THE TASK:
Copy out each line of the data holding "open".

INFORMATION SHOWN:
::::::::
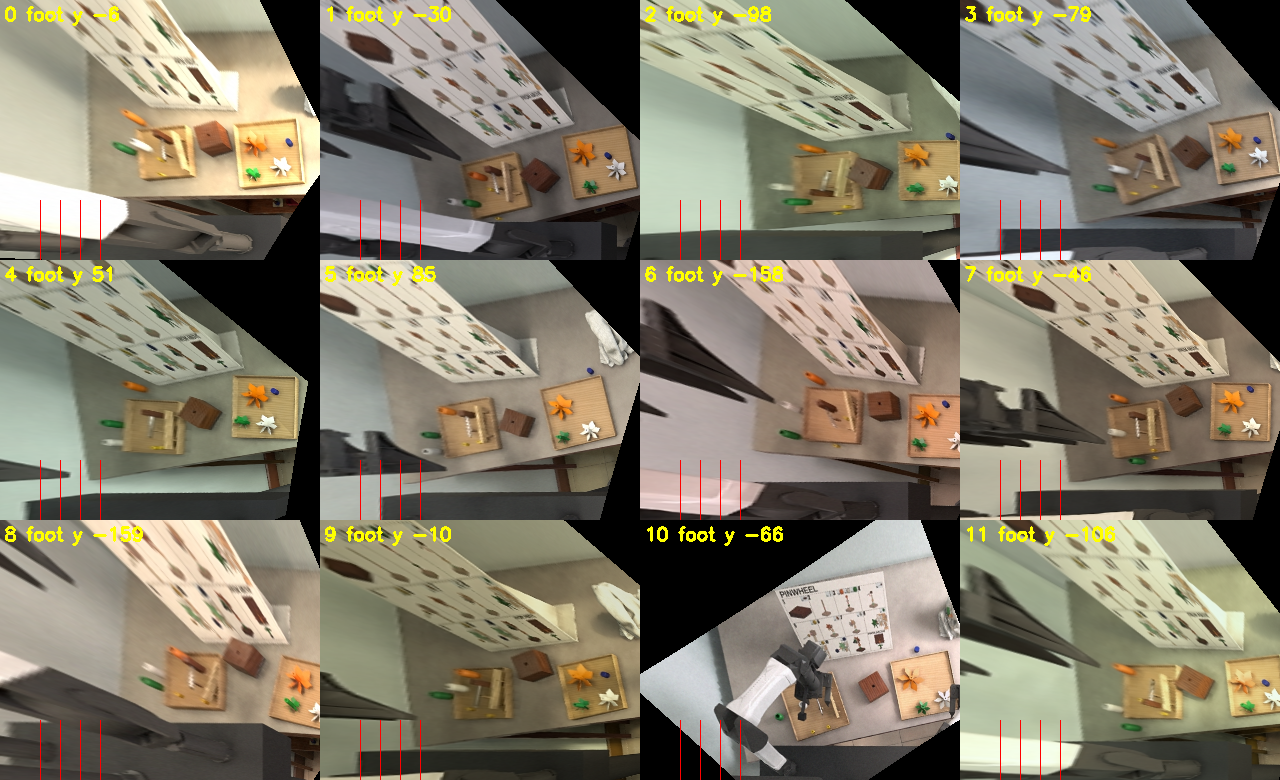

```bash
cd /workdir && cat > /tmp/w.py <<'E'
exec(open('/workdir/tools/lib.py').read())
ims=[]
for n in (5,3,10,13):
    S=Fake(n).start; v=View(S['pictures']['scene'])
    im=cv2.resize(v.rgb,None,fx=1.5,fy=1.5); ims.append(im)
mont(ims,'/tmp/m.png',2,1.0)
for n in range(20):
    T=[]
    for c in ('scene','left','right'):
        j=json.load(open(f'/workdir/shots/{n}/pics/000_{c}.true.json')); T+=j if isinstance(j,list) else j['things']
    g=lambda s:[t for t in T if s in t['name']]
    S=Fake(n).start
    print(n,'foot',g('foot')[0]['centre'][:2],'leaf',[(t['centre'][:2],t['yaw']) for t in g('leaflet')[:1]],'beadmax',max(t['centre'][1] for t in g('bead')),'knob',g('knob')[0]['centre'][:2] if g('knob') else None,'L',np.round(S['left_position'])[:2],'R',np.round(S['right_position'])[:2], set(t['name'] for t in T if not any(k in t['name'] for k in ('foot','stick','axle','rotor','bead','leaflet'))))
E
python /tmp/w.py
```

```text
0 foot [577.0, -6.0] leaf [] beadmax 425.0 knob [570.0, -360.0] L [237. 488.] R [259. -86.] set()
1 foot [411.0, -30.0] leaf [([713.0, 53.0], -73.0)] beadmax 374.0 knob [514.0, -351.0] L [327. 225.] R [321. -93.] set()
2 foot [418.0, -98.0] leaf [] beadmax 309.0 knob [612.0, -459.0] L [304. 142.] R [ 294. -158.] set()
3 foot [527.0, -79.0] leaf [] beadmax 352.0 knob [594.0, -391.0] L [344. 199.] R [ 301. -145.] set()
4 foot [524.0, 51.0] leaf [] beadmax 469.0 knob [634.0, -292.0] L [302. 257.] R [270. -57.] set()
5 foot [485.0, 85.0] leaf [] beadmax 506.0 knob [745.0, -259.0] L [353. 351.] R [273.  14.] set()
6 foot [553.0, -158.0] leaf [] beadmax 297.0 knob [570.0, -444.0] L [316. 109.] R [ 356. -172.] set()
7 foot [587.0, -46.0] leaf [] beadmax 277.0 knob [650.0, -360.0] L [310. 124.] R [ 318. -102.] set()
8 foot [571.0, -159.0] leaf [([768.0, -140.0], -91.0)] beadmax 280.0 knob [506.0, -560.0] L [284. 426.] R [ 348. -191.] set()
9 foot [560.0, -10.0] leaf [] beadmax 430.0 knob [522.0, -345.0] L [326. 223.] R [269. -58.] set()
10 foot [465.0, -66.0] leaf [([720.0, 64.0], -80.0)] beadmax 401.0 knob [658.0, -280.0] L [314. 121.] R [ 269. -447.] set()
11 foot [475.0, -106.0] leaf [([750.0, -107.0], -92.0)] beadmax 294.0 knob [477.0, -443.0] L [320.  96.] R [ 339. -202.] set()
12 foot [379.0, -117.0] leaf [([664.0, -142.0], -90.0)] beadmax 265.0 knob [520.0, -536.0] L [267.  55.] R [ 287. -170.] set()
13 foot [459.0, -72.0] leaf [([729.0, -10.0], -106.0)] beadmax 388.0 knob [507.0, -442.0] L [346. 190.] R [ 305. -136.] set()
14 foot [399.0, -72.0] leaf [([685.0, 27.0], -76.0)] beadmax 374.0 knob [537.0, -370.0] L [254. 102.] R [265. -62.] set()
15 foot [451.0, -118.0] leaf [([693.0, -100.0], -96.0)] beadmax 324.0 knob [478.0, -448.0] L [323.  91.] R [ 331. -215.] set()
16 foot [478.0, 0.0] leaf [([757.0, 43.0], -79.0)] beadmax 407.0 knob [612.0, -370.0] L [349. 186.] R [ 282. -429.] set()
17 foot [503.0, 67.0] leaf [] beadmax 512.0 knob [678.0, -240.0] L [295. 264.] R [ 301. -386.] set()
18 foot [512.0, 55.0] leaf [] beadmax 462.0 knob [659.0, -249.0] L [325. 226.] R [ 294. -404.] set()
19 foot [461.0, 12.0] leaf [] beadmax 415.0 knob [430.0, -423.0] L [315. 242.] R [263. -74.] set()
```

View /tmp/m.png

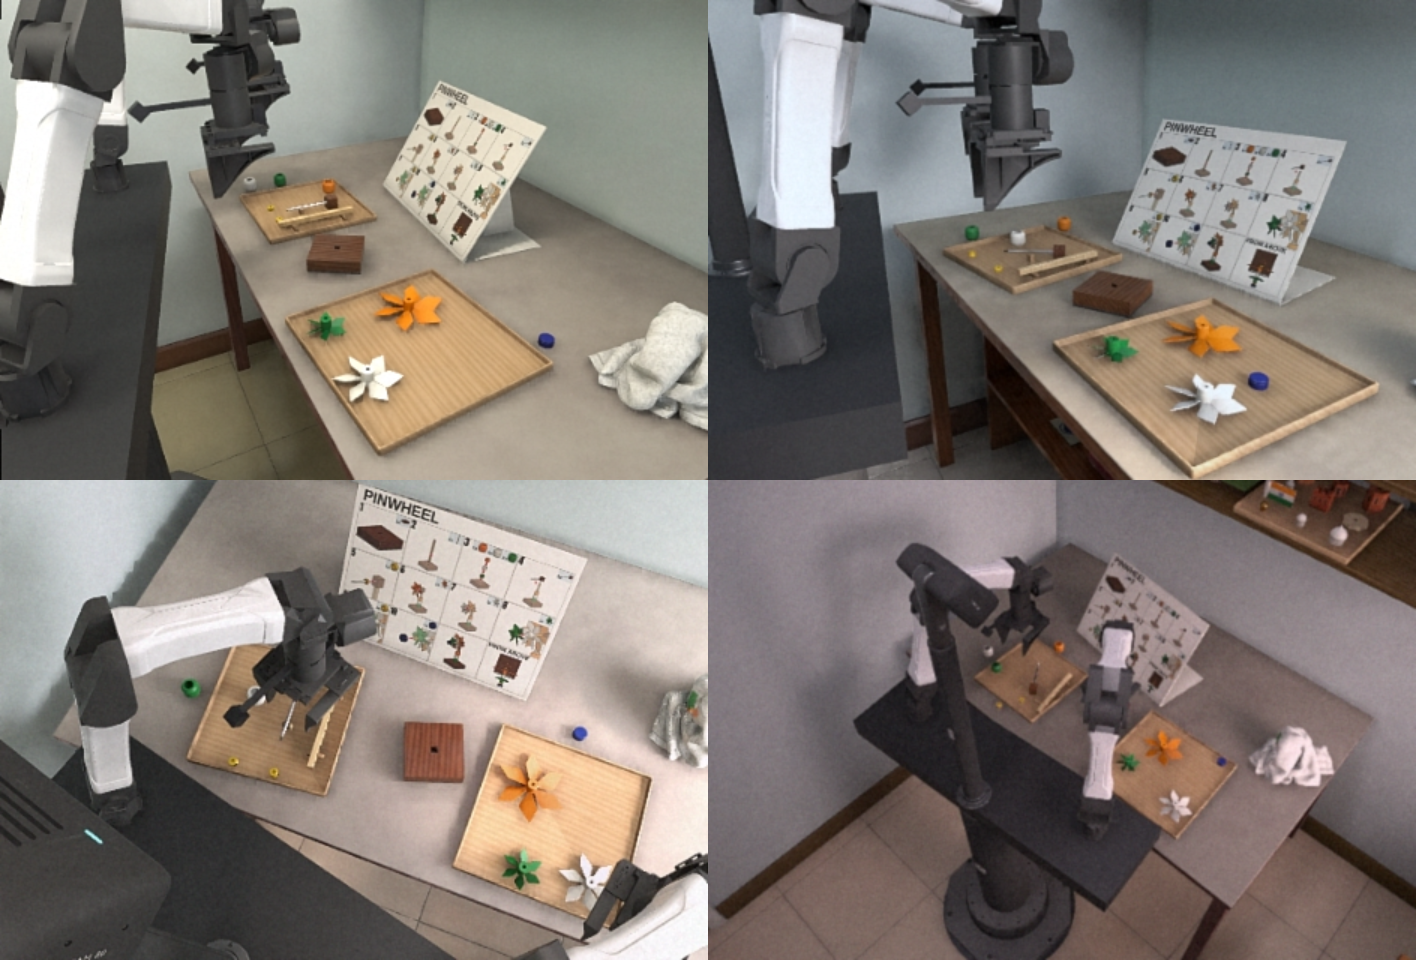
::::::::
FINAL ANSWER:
exec(open('/workdir/tools/lib.py').read())
        j=json.load(open(f'/workdir/shots/{n}/pics/000_{c}.true.json')); T+=j if isinstance(j,list) else j['things']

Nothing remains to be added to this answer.